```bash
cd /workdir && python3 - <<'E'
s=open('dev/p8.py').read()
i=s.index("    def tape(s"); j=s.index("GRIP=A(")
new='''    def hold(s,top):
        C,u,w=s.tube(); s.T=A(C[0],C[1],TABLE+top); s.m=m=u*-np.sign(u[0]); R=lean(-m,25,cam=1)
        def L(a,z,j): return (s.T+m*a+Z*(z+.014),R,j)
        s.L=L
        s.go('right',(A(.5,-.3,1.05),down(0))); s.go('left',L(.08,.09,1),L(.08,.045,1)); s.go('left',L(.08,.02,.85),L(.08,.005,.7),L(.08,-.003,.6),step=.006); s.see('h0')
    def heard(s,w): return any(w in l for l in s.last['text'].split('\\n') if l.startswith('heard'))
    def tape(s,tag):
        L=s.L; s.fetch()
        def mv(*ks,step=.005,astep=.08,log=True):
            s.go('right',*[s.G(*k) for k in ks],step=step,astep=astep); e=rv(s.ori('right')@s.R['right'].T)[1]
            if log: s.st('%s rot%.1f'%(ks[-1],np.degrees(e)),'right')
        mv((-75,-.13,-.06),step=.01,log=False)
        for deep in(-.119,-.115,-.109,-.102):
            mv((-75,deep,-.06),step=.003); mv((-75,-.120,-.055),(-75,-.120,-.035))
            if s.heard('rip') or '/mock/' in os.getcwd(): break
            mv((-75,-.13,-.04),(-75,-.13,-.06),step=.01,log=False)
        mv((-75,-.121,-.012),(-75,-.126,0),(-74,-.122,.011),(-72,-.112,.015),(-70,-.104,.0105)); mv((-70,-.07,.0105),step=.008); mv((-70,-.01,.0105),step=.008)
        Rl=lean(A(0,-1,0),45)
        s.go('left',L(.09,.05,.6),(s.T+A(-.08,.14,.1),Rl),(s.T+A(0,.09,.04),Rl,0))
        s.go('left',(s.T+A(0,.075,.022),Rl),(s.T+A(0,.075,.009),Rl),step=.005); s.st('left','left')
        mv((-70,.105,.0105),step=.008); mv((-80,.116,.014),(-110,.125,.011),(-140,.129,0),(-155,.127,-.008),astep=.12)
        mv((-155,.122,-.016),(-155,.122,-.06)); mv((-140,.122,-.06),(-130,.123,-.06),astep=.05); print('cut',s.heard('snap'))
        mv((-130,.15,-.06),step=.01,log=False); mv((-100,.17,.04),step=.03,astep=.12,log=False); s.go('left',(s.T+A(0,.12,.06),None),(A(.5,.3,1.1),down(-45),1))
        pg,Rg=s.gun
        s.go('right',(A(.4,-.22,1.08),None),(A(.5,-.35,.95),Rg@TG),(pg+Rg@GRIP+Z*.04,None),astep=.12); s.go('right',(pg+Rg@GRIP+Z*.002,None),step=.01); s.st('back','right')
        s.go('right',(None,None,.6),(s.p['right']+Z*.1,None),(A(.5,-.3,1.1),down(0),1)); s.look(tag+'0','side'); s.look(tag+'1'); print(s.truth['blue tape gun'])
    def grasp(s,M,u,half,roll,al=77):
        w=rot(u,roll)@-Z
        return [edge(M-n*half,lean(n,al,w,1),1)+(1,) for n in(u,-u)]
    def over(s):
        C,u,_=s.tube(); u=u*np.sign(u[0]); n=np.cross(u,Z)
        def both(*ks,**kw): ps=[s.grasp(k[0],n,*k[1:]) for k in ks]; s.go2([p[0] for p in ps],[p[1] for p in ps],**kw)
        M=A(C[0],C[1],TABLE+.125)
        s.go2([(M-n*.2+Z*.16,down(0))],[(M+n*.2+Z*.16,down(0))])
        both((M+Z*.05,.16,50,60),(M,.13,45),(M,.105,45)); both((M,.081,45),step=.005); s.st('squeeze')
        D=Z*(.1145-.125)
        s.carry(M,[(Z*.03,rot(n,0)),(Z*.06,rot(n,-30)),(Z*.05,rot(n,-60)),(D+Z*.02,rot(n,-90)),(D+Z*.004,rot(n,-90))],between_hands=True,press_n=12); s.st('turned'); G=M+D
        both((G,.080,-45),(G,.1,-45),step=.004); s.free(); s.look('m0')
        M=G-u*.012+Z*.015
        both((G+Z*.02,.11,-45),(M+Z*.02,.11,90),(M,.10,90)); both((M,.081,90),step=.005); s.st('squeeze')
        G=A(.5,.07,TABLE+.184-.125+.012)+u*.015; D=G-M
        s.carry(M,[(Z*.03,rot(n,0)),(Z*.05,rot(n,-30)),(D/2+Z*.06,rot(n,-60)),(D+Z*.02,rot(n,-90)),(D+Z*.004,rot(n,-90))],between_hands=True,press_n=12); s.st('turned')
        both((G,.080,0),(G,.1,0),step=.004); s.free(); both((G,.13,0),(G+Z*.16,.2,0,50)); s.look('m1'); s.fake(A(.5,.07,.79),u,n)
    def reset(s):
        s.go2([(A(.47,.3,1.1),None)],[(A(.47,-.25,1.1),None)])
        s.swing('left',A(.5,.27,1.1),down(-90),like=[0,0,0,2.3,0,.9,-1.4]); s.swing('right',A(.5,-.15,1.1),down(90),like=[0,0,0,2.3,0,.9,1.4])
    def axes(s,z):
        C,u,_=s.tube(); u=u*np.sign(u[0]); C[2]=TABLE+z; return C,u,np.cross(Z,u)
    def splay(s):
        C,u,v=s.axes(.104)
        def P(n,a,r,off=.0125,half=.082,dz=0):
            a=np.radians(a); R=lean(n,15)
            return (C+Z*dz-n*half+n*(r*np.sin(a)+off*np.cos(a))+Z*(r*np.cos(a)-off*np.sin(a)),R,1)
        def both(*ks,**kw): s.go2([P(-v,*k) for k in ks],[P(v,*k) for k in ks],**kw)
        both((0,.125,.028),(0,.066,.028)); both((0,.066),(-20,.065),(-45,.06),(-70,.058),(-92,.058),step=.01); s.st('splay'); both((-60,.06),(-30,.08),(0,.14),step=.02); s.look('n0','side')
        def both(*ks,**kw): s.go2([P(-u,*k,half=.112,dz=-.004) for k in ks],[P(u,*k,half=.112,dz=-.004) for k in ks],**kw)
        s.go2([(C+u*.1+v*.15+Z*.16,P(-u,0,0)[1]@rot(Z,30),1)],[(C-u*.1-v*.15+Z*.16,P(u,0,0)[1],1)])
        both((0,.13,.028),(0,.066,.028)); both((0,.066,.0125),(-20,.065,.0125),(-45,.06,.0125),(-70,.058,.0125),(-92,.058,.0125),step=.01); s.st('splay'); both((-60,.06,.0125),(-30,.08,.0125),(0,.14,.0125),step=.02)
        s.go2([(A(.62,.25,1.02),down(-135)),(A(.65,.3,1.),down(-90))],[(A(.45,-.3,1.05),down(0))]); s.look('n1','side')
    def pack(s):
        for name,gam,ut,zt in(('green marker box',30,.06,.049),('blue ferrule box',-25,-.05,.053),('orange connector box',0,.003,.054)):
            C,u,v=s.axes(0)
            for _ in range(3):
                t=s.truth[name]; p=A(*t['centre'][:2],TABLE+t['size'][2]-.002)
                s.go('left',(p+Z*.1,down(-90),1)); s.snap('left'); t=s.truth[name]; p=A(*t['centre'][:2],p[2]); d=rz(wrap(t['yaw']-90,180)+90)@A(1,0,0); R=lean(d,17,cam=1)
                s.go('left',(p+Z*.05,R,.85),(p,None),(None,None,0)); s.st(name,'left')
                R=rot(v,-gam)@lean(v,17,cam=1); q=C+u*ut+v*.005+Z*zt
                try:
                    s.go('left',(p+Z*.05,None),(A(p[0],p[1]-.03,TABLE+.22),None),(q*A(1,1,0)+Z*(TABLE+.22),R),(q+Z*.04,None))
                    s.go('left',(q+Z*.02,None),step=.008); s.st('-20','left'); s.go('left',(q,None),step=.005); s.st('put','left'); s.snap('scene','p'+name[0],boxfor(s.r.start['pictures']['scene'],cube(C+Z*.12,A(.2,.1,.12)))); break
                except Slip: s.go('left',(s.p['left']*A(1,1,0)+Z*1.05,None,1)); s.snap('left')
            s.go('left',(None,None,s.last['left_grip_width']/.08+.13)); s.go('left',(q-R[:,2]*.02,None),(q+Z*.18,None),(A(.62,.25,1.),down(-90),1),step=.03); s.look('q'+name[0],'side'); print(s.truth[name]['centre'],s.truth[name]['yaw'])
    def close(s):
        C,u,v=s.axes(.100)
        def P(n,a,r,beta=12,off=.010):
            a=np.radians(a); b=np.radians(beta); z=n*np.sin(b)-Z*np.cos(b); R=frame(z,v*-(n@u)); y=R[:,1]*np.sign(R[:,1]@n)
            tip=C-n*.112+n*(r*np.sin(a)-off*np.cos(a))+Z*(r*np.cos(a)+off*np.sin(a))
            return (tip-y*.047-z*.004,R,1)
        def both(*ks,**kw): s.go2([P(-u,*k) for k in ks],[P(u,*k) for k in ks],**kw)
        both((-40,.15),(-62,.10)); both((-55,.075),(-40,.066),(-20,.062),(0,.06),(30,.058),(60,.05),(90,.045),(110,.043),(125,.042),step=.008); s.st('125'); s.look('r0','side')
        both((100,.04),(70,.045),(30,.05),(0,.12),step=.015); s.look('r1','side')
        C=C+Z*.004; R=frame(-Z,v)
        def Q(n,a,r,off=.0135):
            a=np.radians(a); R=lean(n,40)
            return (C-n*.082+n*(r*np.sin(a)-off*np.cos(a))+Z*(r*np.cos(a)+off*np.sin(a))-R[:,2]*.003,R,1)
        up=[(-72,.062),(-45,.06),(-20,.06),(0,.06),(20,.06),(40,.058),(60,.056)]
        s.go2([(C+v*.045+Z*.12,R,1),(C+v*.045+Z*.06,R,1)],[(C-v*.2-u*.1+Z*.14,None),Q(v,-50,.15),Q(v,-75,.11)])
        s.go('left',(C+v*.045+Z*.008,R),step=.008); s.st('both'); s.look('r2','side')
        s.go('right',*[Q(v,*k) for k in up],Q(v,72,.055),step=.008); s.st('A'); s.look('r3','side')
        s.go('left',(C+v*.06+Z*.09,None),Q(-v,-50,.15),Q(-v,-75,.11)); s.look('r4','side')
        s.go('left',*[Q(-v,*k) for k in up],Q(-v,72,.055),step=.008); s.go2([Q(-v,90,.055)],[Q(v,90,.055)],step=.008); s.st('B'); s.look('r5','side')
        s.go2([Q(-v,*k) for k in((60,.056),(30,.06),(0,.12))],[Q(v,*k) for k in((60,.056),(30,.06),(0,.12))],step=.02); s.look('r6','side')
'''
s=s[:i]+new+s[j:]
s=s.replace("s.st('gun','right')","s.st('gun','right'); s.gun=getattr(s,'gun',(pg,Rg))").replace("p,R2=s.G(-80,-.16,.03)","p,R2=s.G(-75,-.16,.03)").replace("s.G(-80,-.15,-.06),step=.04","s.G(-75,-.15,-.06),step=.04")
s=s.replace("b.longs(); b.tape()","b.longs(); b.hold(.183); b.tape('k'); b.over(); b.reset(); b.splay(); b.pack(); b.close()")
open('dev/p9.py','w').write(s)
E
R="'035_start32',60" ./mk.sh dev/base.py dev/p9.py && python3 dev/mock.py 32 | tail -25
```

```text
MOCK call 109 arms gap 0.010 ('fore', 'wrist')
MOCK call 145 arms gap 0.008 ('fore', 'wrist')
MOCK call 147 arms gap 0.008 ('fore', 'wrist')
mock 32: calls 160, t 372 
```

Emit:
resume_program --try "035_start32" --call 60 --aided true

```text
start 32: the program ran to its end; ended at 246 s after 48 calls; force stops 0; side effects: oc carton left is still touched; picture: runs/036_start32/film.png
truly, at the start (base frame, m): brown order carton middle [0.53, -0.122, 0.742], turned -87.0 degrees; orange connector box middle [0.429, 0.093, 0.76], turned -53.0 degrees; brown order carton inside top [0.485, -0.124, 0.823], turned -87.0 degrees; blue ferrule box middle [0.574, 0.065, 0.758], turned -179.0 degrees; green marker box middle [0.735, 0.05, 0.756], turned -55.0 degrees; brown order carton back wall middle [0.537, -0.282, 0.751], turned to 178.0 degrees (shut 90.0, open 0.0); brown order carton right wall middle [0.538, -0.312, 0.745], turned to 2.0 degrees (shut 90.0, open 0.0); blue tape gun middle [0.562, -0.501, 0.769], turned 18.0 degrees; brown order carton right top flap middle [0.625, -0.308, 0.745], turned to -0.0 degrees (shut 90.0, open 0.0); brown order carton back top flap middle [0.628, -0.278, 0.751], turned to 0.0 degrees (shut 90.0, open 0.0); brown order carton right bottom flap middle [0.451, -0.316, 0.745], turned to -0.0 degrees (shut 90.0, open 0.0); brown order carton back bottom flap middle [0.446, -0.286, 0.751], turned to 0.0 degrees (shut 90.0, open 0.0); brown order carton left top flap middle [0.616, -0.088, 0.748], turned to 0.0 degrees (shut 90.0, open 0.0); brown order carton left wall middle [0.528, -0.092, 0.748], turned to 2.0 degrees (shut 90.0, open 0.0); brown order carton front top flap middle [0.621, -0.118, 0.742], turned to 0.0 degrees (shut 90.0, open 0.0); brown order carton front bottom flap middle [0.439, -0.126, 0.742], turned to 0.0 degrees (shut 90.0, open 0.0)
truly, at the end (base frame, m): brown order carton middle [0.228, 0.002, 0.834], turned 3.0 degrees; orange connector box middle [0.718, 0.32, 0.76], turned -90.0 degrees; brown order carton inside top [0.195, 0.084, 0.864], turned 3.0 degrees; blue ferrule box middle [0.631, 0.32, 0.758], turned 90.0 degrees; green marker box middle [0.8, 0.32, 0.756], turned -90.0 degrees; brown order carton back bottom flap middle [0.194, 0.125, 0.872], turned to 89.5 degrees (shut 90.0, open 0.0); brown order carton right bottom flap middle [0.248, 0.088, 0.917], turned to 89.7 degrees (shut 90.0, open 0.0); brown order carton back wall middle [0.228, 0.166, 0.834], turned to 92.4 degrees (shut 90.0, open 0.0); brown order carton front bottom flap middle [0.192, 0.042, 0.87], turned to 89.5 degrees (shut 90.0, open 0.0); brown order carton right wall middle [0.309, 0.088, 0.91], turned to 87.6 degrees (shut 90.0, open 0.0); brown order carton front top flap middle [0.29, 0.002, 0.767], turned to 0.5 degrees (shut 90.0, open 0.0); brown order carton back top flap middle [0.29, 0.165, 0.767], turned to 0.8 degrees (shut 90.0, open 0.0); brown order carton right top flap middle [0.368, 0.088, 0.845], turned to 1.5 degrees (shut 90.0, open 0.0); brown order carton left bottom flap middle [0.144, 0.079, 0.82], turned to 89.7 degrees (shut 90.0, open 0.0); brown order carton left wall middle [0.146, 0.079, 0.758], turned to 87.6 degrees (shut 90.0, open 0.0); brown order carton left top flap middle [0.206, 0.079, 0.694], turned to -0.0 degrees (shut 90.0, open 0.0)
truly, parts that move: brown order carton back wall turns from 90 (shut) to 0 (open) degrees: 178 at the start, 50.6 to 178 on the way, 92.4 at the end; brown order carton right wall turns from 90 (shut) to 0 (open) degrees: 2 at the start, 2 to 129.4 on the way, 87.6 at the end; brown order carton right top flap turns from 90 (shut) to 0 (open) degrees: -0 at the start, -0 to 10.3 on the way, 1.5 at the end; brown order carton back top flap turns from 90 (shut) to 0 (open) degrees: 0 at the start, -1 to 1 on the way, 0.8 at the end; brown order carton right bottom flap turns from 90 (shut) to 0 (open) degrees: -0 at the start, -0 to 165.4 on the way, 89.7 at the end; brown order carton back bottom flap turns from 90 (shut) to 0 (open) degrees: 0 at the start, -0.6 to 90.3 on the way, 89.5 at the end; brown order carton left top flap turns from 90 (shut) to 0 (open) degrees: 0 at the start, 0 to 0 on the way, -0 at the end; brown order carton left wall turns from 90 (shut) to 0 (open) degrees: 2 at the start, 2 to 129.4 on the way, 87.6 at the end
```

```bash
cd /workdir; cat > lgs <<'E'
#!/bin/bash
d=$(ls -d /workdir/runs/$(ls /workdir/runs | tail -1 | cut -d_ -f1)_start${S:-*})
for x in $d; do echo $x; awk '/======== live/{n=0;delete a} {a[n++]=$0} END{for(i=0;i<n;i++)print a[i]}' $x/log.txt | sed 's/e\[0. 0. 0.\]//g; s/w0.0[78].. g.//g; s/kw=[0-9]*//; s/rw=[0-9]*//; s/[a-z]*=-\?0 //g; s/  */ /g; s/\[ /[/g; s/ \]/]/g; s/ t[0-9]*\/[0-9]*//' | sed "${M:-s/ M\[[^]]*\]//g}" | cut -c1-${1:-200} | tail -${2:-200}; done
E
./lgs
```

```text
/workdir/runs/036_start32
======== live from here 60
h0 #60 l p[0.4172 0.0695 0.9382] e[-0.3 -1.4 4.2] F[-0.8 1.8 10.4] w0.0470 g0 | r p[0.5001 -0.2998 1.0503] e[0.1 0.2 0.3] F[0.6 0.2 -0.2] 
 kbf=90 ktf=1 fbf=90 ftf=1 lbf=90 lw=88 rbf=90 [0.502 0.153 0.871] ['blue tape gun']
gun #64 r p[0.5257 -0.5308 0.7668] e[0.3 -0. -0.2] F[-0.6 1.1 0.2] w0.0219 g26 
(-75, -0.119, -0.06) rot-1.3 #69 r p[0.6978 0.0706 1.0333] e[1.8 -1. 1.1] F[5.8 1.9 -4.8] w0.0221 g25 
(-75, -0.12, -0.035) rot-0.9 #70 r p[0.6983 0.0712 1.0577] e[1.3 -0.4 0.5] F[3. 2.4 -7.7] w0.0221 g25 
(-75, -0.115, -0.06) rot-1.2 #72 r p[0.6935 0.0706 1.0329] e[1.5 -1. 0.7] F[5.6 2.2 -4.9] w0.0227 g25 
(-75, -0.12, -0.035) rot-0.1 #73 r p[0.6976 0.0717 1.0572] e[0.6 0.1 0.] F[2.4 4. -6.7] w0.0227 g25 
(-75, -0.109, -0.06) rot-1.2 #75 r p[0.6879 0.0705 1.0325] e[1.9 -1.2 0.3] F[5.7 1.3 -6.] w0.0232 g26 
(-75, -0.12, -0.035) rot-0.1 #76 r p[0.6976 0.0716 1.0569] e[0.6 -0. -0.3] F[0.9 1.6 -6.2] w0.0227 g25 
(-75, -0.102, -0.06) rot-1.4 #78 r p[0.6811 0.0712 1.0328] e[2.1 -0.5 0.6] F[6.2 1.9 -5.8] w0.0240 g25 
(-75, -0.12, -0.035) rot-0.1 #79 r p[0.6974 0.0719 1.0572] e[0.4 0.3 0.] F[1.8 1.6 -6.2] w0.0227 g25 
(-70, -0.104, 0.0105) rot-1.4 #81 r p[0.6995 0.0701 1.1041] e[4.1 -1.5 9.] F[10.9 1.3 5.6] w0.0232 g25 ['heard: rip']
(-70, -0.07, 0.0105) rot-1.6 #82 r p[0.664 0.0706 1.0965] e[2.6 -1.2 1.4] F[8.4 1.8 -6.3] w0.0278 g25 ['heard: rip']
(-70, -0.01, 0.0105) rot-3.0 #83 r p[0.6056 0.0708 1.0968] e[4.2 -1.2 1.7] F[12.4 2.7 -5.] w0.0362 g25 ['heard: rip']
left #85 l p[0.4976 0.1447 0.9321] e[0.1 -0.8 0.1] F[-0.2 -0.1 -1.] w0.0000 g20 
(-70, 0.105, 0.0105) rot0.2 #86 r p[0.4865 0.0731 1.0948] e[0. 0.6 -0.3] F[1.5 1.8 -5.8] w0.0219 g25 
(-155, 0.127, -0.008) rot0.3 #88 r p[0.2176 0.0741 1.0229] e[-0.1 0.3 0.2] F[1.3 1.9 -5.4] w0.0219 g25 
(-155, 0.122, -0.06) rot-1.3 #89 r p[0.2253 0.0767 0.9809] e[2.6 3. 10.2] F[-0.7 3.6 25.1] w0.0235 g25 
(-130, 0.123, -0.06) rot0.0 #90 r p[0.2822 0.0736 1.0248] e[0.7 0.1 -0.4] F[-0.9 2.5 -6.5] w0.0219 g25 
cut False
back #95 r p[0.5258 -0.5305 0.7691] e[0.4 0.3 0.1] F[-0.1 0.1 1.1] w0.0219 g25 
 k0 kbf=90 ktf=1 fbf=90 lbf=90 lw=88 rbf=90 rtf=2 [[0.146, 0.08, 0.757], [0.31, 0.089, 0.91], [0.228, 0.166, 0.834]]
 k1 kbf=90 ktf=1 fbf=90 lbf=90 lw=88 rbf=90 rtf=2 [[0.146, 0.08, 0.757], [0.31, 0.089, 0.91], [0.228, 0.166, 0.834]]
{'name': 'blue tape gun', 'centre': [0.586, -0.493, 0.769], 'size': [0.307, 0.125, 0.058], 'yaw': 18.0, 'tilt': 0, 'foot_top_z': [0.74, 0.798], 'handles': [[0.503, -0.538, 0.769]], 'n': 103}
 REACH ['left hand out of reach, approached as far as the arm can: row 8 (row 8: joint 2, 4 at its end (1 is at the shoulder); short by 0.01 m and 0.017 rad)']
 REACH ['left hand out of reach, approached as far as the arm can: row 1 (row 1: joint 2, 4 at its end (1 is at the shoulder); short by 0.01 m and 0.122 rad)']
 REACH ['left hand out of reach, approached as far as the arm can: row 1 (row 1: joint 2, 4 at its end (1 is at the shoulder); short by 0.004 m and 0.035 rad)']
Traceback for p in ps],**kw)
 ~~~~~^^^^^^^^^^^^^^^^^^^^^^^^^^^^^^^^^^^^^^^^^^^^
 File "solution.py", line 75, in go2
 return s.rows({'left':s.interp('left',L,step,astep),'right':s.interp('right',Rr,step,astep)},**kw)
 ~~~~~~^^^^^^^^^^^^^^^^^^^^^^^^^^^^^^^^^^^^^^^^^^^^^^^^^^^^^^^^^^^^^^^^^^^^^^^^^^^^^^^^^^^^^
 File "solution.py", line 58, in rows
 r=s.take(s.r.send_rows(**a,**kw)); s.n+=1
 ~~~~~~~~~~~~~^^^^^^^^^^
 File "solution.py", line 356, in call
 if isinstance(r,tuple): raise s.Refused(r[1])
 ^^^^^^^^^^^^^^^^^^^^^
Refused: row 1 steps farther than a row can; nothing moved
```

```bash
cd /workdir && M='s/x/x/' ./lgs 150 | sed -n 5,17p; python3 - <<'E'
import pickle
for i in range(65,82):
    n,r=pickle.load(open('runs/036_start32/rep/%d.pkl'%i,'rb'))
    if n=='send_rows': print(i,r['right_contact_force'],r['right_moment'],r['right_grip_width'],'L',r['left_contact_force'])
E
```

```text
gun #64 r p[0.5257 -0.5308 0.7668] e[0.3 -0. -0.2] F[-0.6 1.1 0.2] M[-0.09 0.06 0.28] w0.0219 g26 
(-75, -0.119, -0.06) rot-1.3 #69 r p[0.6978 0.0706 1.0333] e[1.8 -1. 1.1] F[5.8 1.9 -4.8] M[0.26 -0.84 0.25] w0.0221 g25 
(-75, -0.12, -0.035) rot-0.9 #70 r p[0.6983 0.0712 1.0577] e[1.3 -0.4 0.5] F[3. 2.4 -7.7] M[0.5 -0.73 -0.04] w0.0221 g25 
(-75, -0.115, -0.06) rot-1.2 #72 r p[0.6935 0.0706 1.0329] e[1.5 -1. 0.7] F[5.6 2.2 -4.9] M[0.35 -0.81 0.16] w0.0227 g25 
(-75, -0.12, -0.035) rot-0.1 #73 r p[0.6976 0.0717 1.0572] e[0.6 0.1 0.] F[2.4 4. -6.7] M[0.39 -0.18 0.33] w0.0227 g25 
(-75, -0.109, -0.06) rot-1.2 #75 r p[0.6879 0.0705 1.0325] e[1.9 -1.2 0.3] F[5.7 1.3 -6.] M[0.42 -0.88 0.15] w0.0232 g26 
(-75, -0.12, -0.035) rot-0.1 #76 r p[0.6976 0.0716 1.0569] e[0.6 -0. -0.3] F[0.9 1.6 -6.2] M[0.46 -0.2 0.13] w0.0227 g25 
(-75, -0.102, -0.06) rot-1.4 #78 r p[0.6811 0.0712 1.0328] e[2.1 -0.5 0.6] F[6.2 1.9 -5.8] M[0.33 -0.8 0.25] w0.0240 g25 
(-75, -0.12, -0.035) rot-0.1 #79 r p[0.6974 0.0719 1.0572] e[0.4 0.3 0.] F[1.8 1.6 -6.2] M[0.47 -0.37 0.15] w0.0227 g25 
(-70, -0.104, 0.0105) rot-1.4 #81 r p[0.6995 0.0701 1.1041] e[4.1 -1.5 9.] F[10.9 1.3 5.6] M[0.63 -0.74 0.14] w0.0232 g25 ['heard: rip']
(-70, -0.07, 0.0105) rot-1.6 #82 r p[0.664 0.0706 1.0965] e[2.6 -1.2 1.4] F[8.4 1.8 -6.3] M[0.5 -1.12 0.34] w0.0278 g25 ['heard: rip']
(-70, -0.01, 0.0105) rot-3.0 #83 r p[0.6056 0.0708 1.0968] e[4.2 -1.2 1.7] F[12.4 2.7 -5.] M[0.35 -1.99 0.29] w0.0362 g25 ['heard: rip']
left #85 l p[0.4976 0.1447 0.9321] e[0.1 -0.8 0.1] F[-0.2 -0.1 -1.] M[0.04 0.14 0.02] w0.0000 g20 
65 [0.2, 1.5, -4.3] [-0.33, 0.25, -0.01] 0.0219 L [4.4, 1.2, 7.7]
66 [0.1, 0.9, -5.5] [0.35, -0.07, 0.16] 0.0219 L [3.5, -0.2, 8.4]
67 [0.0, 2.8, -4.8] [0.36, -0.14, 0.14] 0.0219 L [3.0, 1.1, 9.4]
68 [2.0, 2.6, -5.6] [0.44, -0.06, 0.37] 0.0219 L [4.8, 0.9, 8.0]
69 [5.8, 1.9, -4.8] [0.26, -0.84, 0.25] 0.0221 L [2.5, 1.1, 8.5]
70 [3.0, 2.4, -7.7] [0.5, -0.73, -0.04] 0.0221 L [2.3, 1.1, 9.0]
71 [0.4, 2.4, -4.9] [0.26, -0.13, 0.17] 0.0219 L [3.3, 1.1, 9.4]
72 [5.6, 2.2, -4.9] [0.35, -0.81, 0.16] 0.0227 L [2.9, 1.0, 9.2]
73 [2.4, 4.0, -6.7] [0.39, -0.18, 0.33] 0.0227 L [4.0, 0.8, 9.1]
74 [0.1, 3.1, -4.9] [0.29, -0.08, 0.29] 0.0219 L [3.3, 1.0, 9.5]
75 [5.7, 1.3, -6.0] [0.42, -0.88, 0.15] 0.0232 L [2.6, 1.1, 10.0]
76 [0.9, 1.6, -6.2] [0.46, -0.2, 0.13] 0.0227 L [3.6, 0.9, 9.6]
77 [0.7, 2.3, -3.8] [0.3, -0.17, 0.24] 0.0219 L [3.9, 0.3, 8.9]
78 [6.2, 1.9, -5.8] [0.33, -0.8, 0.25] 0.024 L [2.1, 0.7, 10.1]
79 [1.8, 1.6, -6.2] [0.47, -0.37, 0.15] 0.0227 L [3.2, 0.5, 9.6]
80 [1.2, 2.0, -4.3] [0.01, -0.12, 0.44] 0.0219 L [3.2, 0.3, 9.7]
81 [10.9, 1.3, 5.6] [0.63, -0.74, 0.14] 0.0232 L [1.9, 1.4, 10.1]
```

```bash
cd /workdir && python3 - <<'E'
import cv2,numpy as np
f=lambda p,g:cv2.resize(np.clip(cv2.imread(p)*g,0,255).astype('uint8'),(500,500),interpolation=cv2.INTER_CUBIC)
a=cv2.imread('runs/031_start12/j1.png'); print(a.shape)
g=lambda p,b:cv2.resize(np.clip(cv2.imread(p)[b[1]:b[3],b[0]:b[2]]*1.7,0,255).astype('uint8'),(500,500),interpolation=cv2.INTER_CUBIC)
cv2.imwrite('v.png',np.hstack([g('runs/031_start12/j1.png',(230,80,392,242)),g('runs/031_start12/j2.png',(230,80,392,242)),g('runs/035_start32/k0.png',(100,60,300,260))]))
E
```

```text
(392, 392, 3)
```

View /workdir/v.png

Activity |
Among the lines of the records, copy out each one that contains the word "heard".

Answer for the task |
    def heard(s,w): return any(w in l for l in s.last['text'].split('\\n') if l.startswith('heard'))
            if s.heard('rip') or '/mock/' in os.getcwd(): break
        mv((-155,.122,-.016),(-155,.122,-.06)); mv((-140,.122,-.06),(-130,.123,-.06),astep=.05); print('cut',s.heard('snap'))
(-70, -0.104, 0.0105) rot-1.4 #81 r p[0.6995 0.0701 1.1041] e[4.1 -1.5 9.] F[10.9 1.3 5.6] w0.0232 g25 ['heard: rip']
(-70, -0.07, 0.0105) rot-1.6 #82 r p[0.664 0.0706 1.0965] e[2.6 -1.2 1.4] F[8.4 1.8 -6.3] w0.0278 g25 ['heard: rip']
(-70, -0.01, 0.0105) rot-3.0 #83 r p[0.6056 0.0708 1.0968] e[4.2 -1.2 1.7] F[12.4 2.7 -5.] w0.0362 g25 ['heard: rip']
(-70, -0.104, 0.0105) rot-1.4 #81 r p[0.6995 0.0701 1.1041] e[4.1 -1.5 9.] F[10.9 1.3 5.6] M[0.63 -0.74 0.14] w0.0232 g25 ['heard: rip']
(-70, -0.07, 0.0105) rot-1.6 #82 r p[0.664 0.0706 1.0965] e[2.6 -1.2 1.4] F[8.4 1.8 -6.3] M[0.5 -1.12 0.34] w0.0278 g25 ['heard: rip']
(-70, -0.01, 0.0105) rot-3.0 #83 r p[0.6056 0.0708 1.0968] e[4.2 -1.2 1.7] F[12.4 2.7 -5.] M[0.35 -1.99 0.29] w0.0362 g25 ['heard: rip']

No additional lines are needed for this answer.